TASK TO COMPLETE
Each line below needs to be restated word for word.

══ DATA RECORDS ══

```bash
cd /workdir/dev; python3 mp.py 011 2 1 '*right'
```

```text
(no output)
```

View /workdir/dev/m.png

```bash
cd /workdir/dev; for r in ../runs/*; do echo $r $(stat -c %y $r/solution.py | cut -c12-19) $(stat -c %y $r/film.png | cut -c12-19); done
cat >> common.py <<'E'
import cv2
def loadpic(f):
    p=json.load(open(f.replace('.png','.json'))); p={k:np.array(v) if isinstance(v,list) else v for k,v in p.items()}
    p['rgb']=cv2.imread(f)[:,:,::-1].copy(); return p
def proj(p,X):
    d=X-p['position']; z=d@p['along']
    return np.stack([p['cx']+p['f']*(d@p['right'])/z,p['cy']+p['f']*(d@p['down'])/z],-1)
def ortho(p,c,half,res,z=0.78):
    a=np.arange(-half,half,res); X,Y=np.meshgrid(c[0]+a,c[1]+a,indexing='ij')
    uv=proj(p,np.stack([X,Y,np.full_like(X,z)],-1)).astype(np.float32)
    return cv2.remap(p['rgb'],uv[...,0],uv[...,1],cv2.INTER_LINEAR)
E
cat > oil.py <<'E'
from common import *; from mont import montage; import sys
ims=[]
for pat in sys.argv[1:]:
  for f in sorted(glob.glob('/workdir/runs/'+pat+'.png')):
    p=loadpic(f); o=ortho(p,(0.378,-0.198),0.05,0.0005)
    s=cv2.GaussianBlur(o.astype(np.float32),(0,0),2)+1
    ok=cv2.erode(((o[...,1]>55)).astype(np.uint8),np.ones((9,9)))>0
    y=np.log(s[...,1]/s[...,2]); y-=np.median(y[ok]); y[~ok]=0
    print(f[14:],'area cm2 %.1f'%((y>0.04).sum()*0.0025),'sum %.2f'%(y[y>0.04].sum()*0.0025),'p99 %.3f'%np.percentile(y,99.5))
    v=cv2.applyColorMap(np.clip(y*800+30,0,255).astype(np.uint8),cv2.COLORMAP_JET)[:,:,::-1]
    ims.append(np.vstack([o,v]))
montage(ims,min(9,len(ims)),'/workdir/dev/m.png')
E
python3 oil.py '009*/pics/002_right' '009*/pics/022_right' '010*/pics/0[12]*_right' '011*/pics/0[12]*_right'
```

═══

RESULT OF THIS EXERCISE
```bash
cd /workdir/dev; python3 mp.py 011 2 1 '*right'
```

```text
(no output)
```

View /workdir/dev/m.png

```bash
cd /workdir/dev; for r in ../runs/*; do echo $r $(stat -c %y $r/solution.py | cut -c12-19) $(stat -c %y $r/film.png | cut -c12-19); done
cat >> common.py <<'E'
import cv2
def loadpic(f):
    p=json.load(open(f.replace('.png','.json'))); p={k:np.array(v) if isinstance(v,list) else v for k,v in p.items()}
    p['rgb']=cv2.imread(f)[:,:,::-1].copy(); return p
def proj(p,X):
    d=X-p['position']; z=d@p['along']
    return np.stack([p['cx']+p['f']*(d@p['right'])/z,p['cy']+p['f']*(d@p['down'])/z],-1)
def ortho(p,c,half,res,z=0.78):
    a=np.arange(-half,half,res); X,Y=np.meshgrid(c[0]+a,c[1]+a,indexing='ij')
    uv=proj(p,np.stack([X,Y,np.full_like(X,z)],-1)).astype(np.float32)
    return cv2.remap(p['rgb'],uv[...,0],uv[...,1],cv2.INTER_LINEAR)
E
cat > oil.py <<'E'
from common import *; from mont import montage; import sys
ims=[]
for pat in sys.argv[1:]:
  for f in sorted(glob.glob('/workdir/runs/'+pat+'.png')):
    p=loadpic(f); o=ortho(p,(0.378,-0.198),0.05,0.0005)
    s=cv2.GaussianBlur(o.astype(np.float32),(0,0),2)+1
    ok=cv2.erode(((o[...,1]>55)).astype(np.uint8),np.ones((9,9)))>0
    y=np.log(s[...,1]/s[...,2]); y-=np.median(y[ok]); y[~ok]=0
    print(f[14:],'area cm2 %.1f'%((y>0.04).sum()*0.0025),'sum %.2f'%(y[y>0.04].sum()*0.0025),'p99 %.3f'%np.percentile(y,99.5))
    v=cv2.applyColorMap(np.clip(y*800+30,0,255).astype(np.uint8),cv2.COLORMAP_JET)[:,:,::-1]
    ims.append(np.vstack([o,v]))
montage(ims,min(9,len(ims)),'/workdir/dev/m.png')
E
python3 oil.py '009*/pics/002_right' '009*/pics/022_right' '010*/pics/0[12]*_right' '011*/pics/0[12]*_right'
```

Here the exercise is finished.